WASHINGTON -- While good-looking people are generally believed to receive more favorable treatment in the hiring process, when it comes to applying for less desirable jobs, such as those with low pay or uninteresting work, attractiveness may be a liability, according to research published by the American Psychological Association.
"Our research suggests that attractive people may be discriminated against in selection for relatively less desirable jobs," said lead author Margaret Lee, a doctoral candidate at the London Business School. "This stands in contrast to a large body of research that concluded that attractiveness, by and large, helps candidates in the selection process."
The research was published in the Journal of Personality and Social Psychology.
Lee and her colleagues conducted a series of four experiments involving more than 750 participants, including university students and managers who make hiring decisions in the real world. Participants were shown profiles of two potential job candidates that included photos, one attractive and one unattractive (the photos were vetted by previous research to test attractiveness). The participants were then asked a series of questions designed to measure their perceptions of the job candidates and, in three of the experiments, whether they would hire these candidates for a less-than-desirable job (e.g., warehouse worker, housekeeper, customer service representative) or a more desirable job (e.g., manager, project director, IT internship).
In all three experiments where they were asked, participants were significantly less likely to hire the attractive candidate for the less desirable job and more likely to hire the attractive candidate for the more desirable job.
"We found that participants perceived attractive individuals to feel more entitled to good outcomes than unattractive individuals, and that attractive individuals were predicted to be less satisfied with an undesirable job than an unattractive person," said Lee. "In the selection decision for an undesirable job, decision makers were more likely to choose the unattractive individual over the attractive individual. We found this effect to occur even with hiring managers."
The findings were surprising because, based on prior research, the prediction would be that decision makers select the attractive candidate no matter the position, according to Lee.

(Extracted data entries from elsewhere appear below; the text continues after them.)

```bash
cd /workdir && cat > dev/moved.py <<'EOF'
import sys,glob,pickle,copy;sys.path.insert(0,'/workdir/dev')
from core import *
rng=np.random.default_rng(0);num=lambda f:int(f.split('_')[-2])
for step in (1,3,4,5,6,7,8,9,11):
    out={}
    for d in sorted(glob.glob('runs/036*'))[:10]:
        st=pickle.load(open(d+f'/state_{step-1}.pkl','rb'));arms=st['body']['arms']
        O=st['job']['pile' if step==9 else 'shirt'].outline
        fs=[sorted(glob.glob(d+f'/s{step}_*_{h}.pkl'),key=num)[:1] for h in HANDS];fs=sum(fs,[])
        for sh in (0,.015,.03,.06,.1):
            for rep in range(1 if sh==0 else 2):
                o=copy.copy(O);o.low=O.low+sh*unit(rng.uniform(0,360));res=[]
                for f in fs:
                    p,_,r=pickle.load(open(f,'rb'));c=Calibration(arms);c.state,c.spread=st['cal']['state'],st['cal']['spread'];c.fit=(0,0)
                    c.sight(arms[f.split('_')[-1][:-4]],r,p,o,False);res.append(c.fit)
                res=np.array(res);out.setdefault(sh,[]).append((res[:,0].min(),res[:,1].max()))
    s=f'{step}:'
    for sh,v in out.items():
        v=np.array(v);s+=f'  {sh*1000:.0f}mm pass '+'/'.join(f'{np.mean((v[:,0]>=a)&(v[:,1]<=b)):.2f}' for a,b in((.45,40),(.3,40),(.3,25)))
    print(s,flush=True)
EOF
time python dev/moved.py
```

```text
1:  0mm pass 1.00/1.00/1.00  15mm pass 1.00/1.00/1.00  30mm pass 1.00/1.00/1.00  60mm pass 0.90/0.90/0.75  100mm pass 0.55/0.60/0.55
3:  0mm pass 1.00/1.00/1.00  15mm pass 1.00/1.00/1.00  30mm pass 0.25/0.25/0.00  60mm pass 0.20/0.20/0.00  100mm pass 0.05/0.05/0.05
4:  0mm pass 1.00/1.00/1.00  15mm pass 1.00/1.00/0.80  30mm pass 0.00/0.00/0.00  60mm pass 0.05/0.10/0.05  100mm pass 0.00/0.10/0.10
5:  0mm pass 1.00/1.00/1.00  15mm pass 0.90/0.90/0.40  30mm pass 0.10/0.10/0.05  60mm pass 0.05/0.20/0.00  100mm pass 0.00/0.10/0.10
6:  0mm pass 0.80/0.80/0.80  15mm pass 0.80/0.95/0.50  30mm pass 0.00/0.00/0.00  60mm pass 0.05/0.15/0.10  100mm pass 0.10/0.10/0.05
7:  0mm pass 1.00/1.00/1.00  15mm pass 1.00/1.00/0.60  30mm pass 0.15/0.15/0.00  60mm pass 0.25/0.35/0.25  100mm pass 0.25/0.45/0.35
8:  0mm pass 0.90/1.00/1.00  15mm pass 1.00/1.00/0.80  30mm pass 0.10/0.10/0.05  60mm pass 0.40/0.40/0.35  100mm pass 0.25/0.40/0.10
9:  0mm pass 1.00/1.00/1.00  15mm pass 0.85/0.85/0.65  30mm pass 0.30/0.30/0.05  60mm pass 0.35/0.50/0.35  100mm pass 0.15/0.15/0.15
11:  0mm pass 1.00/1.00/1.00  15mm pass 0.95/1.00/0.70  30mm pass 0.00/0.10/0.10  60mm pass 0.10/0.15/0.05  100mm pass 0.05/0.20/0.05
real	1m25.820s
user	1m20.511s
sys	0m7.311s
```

"The most interesting part of our findings is that decision makers take into consideration others' assumed aspirations in their decisions," said co-author Madan Pillutla, PhD, also of the London Business School. "Because participants thought that attractive individuals would want better outcomes, and therefore participants predicted that attractive individuals would be less satisfied, they reversed their discrimination pattern and favored unattractive candidates when selecting for a less desirable job."
This research suggests that the taken-for-granted view that attractive candidates are favored when applying for jobs might be limited to high-level jobs that were the predominant focus of past research, according to Pillutla. Therefore, organizations and policymakers may need to implement different measures from those assumed by past work if they are to curb discrimination in the hiring process, he said.
Article: "Perceived Entitlement Causes Discrimination Against Attractive Candidates in the Domain of Relatively Less Desirable Jobs," by Margaret Lee, BS, and Madan M. Pillutla, PhD, London School of Business; Marko Pitesa, PhD, Singapore Management University; and Stefan Thau, PhD, INSEAD. Journal of Personality and Social Psychology, published online Oct. 23, 2017.